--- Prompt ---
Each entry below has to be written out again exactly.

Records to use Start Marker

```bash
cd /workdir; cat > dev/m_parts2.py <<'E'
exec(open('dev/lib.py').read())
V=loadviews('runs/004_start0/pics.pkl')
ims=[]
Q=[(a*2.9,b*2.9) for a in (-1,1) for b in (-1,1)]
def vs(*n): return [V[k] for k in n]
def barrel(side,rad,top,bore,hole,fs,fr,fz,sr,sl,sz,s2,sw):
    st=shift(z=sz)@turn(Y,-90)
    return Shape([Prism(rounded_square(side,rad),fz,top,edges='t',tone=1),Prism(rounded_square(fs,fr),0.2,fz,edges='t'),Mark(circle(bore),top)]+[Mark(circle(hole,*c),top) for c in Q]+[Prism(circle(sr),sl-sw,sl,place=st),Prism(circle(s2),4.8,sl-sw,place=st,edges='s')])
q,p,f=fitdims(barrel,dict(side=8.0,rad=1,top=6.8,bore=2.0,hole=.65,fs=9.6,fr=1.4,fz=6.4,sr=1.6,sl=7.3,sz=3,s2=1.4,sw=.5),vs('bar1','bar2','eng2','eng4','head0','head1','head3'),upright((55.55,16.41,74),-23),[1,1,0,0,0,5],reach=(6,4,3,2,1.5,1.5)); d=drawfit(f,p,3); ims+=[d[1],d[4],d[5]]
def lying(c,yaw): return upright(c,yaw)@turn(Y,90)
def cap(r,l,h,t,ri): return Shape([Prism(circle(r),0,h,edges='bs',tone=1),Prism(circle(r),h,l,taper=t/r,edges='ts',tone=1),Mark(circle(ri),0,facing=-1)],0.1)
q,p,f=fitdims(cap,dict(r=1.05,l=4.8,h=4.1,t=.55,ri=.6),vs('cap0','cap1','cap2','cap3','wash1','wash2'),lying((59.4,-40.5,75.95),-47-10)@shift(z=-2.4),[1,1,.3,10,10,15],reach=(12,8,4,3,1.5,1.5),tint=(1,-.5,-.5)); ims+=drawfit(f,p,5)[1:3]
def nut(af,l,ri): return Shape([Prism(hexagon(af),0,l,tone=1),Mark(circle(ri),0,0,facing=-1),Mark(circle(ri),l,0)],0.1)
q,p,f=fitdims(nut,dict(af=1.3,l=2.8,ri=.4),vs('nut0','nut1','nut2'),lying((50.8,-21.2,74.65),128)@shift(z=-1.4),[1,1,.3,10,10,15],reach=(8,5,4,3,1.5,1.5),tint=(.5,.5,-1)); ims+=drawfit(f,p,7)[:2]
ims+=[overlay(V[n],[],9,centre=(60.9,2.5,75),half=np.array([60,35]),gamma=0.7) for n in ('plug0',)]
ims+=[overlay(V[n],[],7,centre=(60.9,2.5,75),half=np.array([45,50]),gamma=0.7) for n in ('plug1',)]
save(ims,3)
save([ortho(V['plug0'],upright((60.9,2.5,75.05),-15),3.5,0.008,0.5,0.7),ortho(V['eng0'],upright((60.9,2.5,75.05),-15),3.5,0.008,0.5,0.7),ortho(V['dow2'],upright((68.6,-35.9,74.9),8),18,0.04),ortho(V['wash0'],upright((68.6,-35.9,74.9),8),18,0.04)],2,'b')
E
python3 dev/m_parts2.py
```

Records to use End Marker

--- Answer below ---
```bash
cd /workdir; cat > dev/m_parts2.py <<'E'
exec(open('dev/lib.py').read())
V=loadviews('runs/004_start0/pics.pkl')
ims=[]
Q=[(a*2.9,b*2.9) for a in (-1,1) for b in (-1,1)]
def vs(*n): return [V[k] for k in n]
def barrel(side,rad,top,bore,hole,fs,fr,fz,sr,sl,sz,s2,sw):
    st=shift(z=sz)@turn(Y,-90)
    return Shape([Prism(rounded_square(side,rad),fz,top,edges='t',tone=1),Prism(rounded_square(fs,fr),0.2,fz,edges='t'),Mark(circle(bore),top)]+[Mark(circle(hole,*c),top) for c in Q]+[Prism(circle(sr),sl-sw,sl,place=st),Prism(circle(s2),4.8,sl-sw,place=st,edges='s')])
q,p,f=fitdims(barrel,dict(side=8.0,rad=1,top=6.8,bore=2.0,hole=.65,fs=9.6,fr=1.4,fz=6.4,sr=1.6,sl=7.3,sz=3,s2=1.4,sw=.5),vs('bar1','bar2','eng2','eng4','head0','head1','head3'),upright((55.55,16.41,74),-23),[1,1,0,0,0,5],reach=(6,4,3,2,1.5,1.5)); d=drawfit(f,p,3); ims+=[d[1],d[4],d[5]]
def lying(c,yaw): return upright(c,yaw)@turn(Y,90)
def cap(r,l,h,t,ri): return Shape([Prism(circle(r),0,h,edges='bs',tone=1),Prism(circle(r),h,l,taper=t/r,edges='ts',tone=1),Mark(circle(ri),0,facing=-1)],0.1)
q,p,f=fitdims(cap,dict(r=1.05,l=4.8,h=4.1,t=.55,ri=.6),vs('cap0','cap1','cap2','cap3','wash1','wash2'),lying((59.4,-40.5,75.95),-47-10)@shift(z=-2.4),[1,1,.3,10,10,15],reach=(12,8,4,3,1.5,1.5),tint=(1,-.5,-.5)); ims+=drawfit(f,p,5)[1:3]
def nut(af,l,ri): return Shape([Prism(hexagon(af),0,l,tone=1),Mark(circle(ri),0,0,facing=-1),Mark(circle(ri),l,0)],0.1)
q,p,f=fitdims(nut,dict(af=1.3,l=2.8,ri=.4),vs('nut0','nut1','nut2'),lying((50.8,-21.2,74.65),128)@shift(z=-1.4),[1,1,.3,10,10,15],reach=(8,5,4,3,1.5,1.5),tint=(.5,.5,-1)); ims+=drawfit(f,p,7)[:2]
ims+=[overlay(V[n],[],9,centre=(60.9,2.5,75),half=np.array([60,35]),gamma=0.7) for n in ('plug0',)]
ims+=[overlay(V[n],[],7,centre=(60.9,2.5,75),half=np.array([45,50]),gamma=0.7) for n in ('plug1',)]
save(ims,3)
save([ortho(V['plug0'],upright((60.9,2.5,75.05),-15),3.5,0.008,0.5,0.7),ortho(V['eng0'],upright((60.9,2.5,75.05),-15),3.5,0.008,0.5,0.7),ortho(V['dow2'],upright((68.6,-35.9,74.9),8),18,0.04),ortho(V['wash0'],upright((68.6,-35.9,74.9),8),18,0.04)],2,'b')
E
python3 dev/m_parts2.py
```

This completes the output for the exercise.